Early diagnosis, treatment key to tackling infertility, PCOS – Ajayi
Polycystic Ovary Syndrome (PCOS), classified by the World Health Organisation (WHO) as group II ovulation disorder, is one of the most common health problems in women of reproductive age.
Accompanied by chronic anovulation, a consultant gynecologist/obstetrician, Dr. Abayomi Ajayi said PCOS has that early diagnosis and treatment alongside weight loss may lower the risk of long-term complications.
He said this at a webinar while speaking on the theme, ‘How To Tackle Infertility In 2023 Is Also Good.’ He stressed that for a diagnosis of PCOS, history of irregular menstruation and other clinical examinations are required to ascertain a woman has PCOS.
Ajayi, who doubles as Managing Director, Nordica Fertility Centre, Ikoyi, Lagos, noted that women with polycystic ovaries are at the risk of cardiovascular disease, obesity and diabetes. “You can’t cure it but you can manage it. You have to ensure you don’t gain unnecessary weight. Those conditions would make you gain weight, so this is the fight that you have to fight.
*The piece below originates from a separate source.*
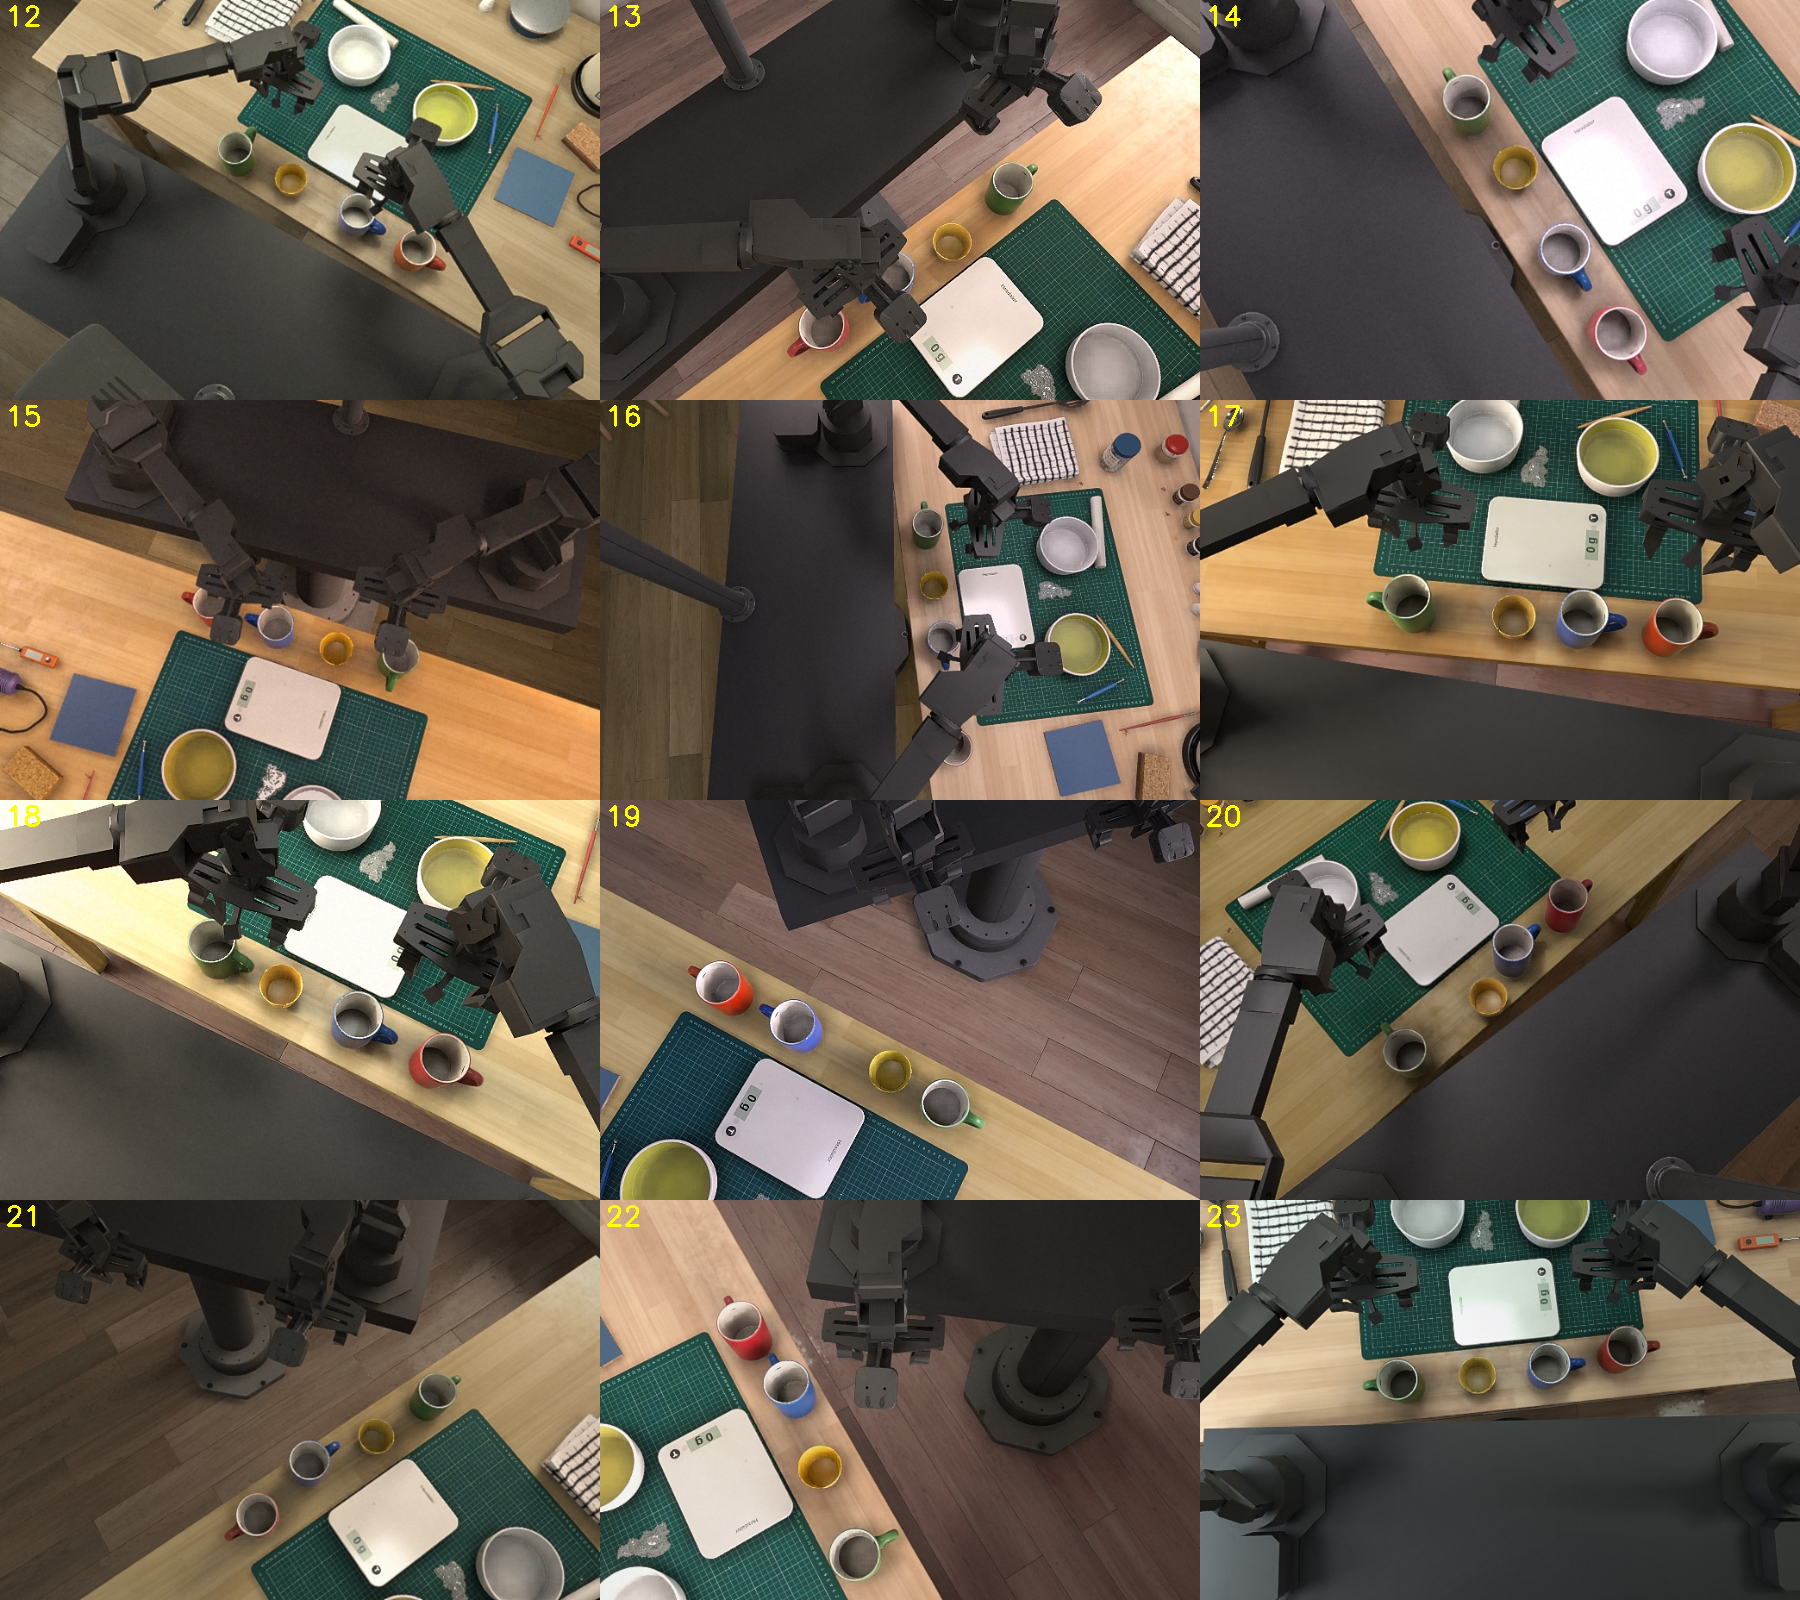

“For a woman with such condition to be able make babies, you have to check her and because she doesn’t ovulate, the medical professional will make her ovulate, using birth control pills to balance estrogen and testosterone levels before beginning fertility treatment among others. There may be fertility medications to jump-start the ovaries to send out more eggs.
“You may require In-Vitro Fertilisation treatment to help you get pregnant with PCOS in a satiation that the pregnancy didn’t happen naturally. There may be also other checkup that may include more blood tests, ultrasounds scans and a physical examination to help the situation.”
With about 10 percent of women with high levels of a form of testosterone called ‘free’ testosterone also battling polycystic ovary syndrome, it is characterised by irregular or absent menstrual periods, infertility, blood sugar disorders, acne and excess hair growth.
“Most women with PCOS are overweight or obese, though a small percentage have a normal body weight. Left untreated, high levels of androgens, regardless of whether a woman has PCOS or not, are associated with serious health consequences, such as insulin resistance and diabetes, high cholesterol, high blood pressure and heart disease,” he said.
However, medical research shows that women with PCOS have a high success rate of getting pregnant with IVF treatment.
Commenting on untreated Sexually Transmitted Diseases (STDs) as it affects fertility in 2023, Ajayi said it is one of the major causes of infertility, especially when poorly treated. He advised that no form of STDs should be treated at random, rather a culture test before empirical treatment.
While lamenting the dependency of Nigerian youths on drugs to achieve and sustain erection, he said, that all manner of drugs and concoctions being consumed by men to gain and sustain erection, is detrimental to their health and affect fertility.
According to him, STDs can directly or indirectly cause infertility in both women and men, if left untreated as infections can develop and cause infertility by moving up the reproductive system and spreading to the woman’s uterus, ovaries and fallopian tubes causing damage, scarring or inflammation.
Speaking on male factor, he said, “There is no doubt that drugs are damaging people system now. There are people that cannot have erection without drugs. Men are taking all manner of drugs to achieve erections just to prove that he is a man and not one-minute noddle man.
“It’s women that put some men on pressure because they call them two minutes noddle and the men in their part would want to prove to them that they are not two minutes noodles and would be using all manner of drugs to get erected which in some cases affect their fertility.”